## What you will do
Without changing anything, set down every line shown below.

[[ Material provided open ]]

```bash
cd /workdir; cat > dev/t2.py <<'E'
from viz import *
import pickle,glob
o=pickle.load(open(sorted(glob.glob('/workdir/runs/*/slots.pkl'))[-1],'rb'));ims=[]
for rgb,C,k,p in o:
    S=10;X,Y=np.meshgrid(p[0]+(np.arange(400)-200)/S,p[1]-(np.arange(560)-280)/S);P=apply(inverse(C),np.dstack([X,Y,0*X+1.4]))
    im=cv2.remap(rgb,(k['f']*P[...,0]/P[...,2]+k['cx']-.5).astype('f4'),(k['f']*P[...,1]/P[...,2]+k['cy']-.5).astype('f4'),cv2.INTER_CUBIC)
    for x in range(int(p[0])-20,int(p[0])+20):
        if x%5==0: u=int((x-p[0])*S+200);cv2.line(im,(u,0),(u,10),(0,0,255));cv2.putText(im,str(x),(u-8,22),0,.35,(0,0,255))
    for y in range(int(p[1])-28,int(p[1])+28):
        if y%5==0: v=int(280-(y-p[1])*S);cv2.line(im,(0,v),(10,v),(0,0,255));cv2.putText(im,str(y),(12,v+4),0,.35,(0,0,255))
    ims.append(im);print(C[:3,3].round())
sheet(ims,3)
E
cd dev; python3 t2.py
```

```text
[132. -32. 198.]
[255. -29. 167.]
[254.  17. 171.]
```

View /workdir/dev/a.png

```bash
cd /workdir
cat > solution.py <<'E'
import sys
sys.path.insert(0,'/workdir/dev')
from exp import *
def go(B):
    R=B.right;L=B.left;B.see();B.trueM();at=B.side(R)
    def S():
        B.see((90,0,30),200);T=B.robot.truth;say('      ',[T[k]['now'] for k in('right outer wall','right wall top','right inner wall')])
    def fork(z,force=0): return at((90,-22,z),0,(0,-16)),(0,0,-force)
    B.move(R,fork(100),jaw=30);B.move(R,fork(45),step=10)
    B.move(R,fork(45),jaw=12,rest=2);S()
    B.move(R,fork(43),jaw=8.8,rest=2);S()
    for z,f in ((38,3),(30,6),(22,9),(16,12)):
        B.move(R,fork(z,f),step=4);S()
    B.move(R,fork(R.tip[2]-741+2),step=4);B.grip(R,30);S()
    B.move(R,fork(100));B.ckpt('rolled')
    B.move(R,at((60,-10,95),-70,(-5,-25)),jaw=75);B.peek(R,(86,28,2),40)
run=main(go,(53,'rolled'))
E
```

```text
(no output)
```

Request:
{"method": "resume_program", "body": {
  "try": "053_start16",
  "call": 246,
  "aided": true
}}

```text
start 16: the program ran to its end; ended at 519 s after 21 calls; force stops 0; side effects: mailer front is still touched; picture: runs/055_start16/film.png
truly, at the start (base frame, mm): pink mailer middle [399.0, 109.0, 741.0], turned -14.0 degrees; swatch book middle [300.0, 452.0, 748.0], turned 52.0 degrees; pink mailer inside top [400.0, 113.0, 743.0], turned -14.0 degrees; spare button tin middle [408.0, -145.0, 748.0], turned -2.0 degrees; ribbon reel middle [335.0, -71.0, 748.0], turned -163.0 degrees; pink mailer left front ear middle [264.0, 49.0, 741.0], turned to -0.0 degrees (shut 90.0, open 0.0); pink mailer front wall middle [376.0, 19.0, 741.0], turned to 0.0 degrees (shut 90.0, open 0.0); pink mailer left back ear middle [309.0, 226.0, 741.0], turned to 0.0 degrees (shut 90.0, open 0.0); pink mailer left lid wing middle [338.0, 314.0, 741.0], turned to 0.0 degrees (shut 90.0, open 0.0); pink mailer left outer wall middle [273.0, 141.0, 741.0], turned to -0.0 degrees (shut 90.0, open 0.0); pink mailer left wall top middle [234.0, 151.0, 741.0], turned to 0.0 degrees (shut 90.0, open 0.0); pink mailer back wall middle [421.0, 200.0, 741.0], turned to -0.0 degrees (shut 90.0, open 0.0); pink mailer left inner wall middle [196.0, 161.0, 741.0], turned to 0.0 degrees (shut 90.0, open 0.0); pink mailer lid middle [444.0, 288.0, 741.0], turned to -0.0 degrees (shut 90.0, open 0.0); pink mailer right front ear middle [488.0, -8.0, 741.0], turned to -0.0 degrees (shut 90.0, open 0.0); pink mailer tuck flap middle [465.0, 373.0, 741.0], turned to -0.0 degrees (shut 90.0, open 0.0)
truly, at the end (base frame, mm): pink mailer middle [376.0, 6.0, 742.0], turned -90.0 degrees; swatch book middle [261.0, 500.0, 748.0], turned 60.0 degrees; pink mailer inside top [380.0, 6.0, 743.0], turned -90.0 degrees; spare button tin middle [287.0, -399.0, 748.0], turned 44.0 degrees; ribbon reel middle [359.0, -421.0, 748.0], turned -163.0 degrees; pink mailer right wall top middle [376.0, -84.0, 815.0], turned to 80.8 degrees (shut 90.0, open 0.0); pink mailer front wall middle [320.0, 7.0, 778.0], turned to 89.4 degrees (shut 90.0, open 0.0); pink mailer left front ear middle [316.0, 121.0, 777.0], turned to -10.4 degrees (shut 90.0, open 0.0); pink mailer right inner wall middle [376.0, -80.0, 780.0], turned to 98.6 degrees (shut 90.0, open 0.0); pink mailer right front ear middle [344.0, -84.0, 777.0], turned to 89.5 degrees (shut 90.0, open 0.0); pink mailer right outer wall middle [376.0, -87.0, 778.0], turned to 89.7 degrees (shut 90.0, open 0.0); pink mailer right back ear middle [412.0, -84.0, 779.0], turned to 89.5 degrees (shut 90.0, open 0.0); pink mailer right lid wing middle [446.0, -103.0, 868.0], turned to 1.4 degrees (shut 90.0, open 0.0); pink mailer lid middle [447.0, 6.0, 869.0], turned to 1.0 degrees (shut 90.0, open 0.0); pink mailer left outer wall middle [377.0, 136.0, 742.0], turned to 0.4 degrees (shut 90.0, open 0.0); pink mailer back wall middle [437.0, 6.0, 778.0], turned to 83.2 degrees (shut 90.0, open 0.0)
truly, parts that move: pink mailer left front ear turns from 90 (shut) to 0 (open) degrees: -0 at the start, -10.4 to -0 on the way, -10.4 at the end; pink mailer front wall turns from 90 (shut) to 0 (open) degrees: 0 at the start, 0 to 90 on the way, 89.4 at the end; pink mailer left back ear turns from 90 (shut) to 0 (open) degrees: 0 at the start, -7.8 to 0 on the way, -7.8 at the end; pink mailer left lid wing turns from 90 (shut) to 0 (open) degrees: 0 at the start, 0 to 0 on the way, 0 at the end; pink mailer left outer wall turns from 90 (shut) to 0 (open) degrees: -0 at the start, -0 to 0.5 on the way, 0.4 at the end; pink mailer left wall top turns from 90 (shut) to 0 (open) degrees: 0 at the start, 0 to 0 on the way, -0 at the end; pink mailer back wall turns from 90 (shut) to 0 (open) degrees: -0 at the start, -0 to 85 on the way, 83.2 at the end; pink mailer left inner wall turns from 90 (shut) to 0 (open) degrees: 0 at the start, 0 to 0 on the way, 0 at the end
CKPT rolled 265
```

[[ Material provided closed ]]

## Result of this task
```bash
cd /workdir; cat > dev/t2.py <<'E'
from viz import *
import pickle,glob
o=pickle.load(open(sorted(glob.glob('/workdir/runs/*/slots.pkl'))[-1],'rb'));ims=[]
for rgb,C,k,p in o:
    S=10;X,Y=np.meshgrid(p[0]+(np.arange(400)-200)/S,p[1]-(np.arange(560)-280)/S);P=apply(inverse(C),np.dstack([X,Y,0*X+1.4]))
    im=cv2.remap(rgb,(k['f']*P[...,0]/P[...,2]+k['cx']-.5).astype('f4'),(k['f']*P[...,1]/P[...,2]+k['cy']-.5).astype('f4'),cv2.INTER_CUBIC)
    for x in range(int(p[0])-20,int(p[0])+20):
        if x%5==0: u=int((x-p[0])*S+200);cv2.line(im,(u,0),(u,10),(0,0,255));cv2.putText(im,str(x),(u-8,22),0,.35,(0,0,255))
    for y in range(int(p[1])-28,int(p[1])+28):
        if y%5==0: v=int(280-(y-p[1])*S);cv2.line(im,(0,v),(10,v),(0,0,255));cv2.putText(im,str(y),(12,v+4),0,.35,(0,0,255))
    ims.append(im);print(C[:3,3].round())
sheet(ims,3)
E
cd dev; python3 t2.py
```

```text
[132. -32. 198.]
[255. -29. 167.]
[254.  17. 171.]
```

View /workdir/dev/a.png

```bash
cd /workdir
cat > solution.py <<'E'
import sys
sys.path.insert(0,'/workdir/dev')
from exp import *
def go(B):
    R=B.right;L=B.left;B.see();B.trueM();at=B.side(R)
    def S():
        B.see((90,0,30),200);T=B.robot.truth;say('      ',[T[k]['now'] for k in('right outer wall','right wall top','right inner wall')])
    def fork(z,force=0): return at((90,-22,z),0,(0,-16)),(0,0,-force)
    B.move(R,fork(100),jaw=30);B.move(R,fork(45),step=10)
    B.move(R,fork(45),jaw=12,rest=2);S()
    B.move(R,fork(43),jaw=8.8,rest=2);S()
    for z,f in ((38,3),(30,6),(22,9),(16,12)):
        B.move(R,fork(z,f),step=4);S()
    B.move(R,fork(R.tip[2]-741+2),step=4);B.grip(R,30);S()
    B.move(R,fork(100));B.ckpt('rolled')
    B.move(R,at((60,-10,95),-70,(-5,-25)),jaw=75);B.peek(R,(86,28,2),40)
run=main(go,(53,'rolled'))
E
```

```text
(no output)
```

Request:
{"method": "resume_program", "body": {
  "try": "053_start16",
  "call": 246,
  "aided": true
}}

```text
start 16: the program ran to its end; ended at 519 s after 21 calls; force stops 0; side effects: mailer front is still touched; picture: runs/055_start16/film.png
truly, at the start (base frame, mm): pink mailer middle [399.0, 109.0, 741.0], turned -14.0 degrees; swatch book middle [300.0, 452.0, 748.0], turned 52.0 degrees; pink mailer inside top [400.0, 113.0, 743.0], turned -14.0 degrees; spare button tin middle [408.0, -145.0, 748.0], turned -2.0 degrees; ribbon reel middle [335.0, -71.0, 748.0], turned -163.0 degrees; pink mailer left front ear middle [264.0, 49.0, 741.0], turned to -0.0 degrees (shut 90.0, open 0.0); pink mailer front wall middle [376.0, 19.0, 741.0], turned to 0.0 degrees (shut 90.0, open 0.0); pink mailer left back ear middle [309.0, 226.0, 741.0], turned to 0.0 degrees (shut 90.0, open 0.0); pink mailer left lid wing middle [338.0, 314.0, 741.0], turned to 0.0 degrees (shut 90.0, open 0.0); pink mailer left outer wall middle [273.0, 141.0, 741.0], turned to -0.0 degrees (shut 90.0, open 0.0); pink mailer left wall top middle [234.0, 151.0, 741.0], turned to 0.0 degrees (shut 90.0, open 0.0); pink mailer back wall middle [421.0, 200.0, 741.0], turned to -0.0 degrees (shut 90.0, open 0.0); pink mailer left inner wall middle [196.0, 161.0, 741.0], turned to 0.0 degrees (shut 90.0, open 0.0); pink mailer lid middle [444.0, 288.0, 741.0], turned to -0.0 degrees (shut 90.0, open 0.0); pink mailer right front ear middle [488.0, -8.0, 741.0], turned to -0.0 degrees (shut 90.0, open 0.0); pink mailer tuck flap middle [465.0, 373.0, 741.0], turned to -0.0 degrees (shut 90.0, open 0.0)
truly, at the end (base frame, mm): pink mailer middle [376.0, 6.0, 742.0], turned -90.0 degrees; swatch book middle [261.0, 500.0, 748.0], turned 60.0 degrees; pink mailer inside top [380.0, 6.0, 743.0], turned -90.0 degrees; spare button tin middle [287.0, -399.0, 748.0], turned 44.0 degrees; ribbon reel middle [359.0, -421.0, 748.0], turned -163.0 degrees; pink mailer right wall top middle [376.0, -84.0, 815.0], turned to 80.8 degrees (shut 90.0, open 0.0); pink mailer front wall middle [320.0, 7.0, 778.0], turned to 89.4 degrees (shut 90.0, open 0.0); pink mailer left front ear middle [316.0, 121.0, 777.0], turned to -10.4 degrees (shut 90.0, open 0.0); pink mailer right inner wall middle [376.0, -80.0, 780.0], turned to 98.6 degrees (shut 90.0, open 0.0); pink mailer right front ear middle [344.0, -84.0, 777.0], turned to 89.5 degrees (shut 90.0, open 0.0); pink mailer right outer wall middle [376.0, -87.0, 778.0], turned to 89.7 degrees (shut 90.0, open 0.0); pink mailer right back ear middle [412.0, -84.0, 779.0], turned to 89.5 degrees (shut 90.0, open 0.0); pink mailer right lid wing middle [446.0, -103.0, 868.0], turned to 1.4 degrees (shut 90.0, open 0.0); pink mailer lid middle [447.0, 6.0, 869.0], turned to 1.0 degrees (shut 90.0, open 0.0); pink mailer left outer wall middle [377.0, 136.0, 742.0], turned to 0.4 degrees (shut 90.0, open 0.0); pink mailer back wall middle [437.0, 6.0, 778.0], turned to 83.2 degrees (shut 90.0, open 0.0)
truly, parts that move: pink mailer left front ear turns from 90 (shut) to 0 (open) degrees: -0 at the start, -10.4 to -0 on the way, -10.4 at the end; pink mailer front wall turns from 90 (shut) to 0 (open) degrees: 0 at the start, 0 to 90 on the way, 89.4 at the end; pink mailer left back ear turns from 90 (shut) to 0 (open) degrees: 0 at the start, -7.8 to 0 on the way, -7.8 at the end; pink mailer left lid wing turns from 90 (shut) to 0 (open) degrees: 0 at the start, 0 to 0 on the way, 0 at the end; pink mailer left outer wall turns from 90 (shut) to 0 (open) degrees: -0 at the start, -0 to 0.5 on the way, 0.4 at the end; pink mailer left wall top turns from 90 (shut) to 0 (open) degrees: 0 at the start, 0 to 0 on the way, -0 at the end; pink mailer back wall turns from 90 (shut) to 0 (open) degrees: -0 at the start, -0 to 85 on the way, 83.2 at the end; pink mailer left inner wall turns from 90 (shut) to 0 (open) degrees: 0 at the start, 0 to 0 on the way, 0 at the end
CKPT rolled 265
```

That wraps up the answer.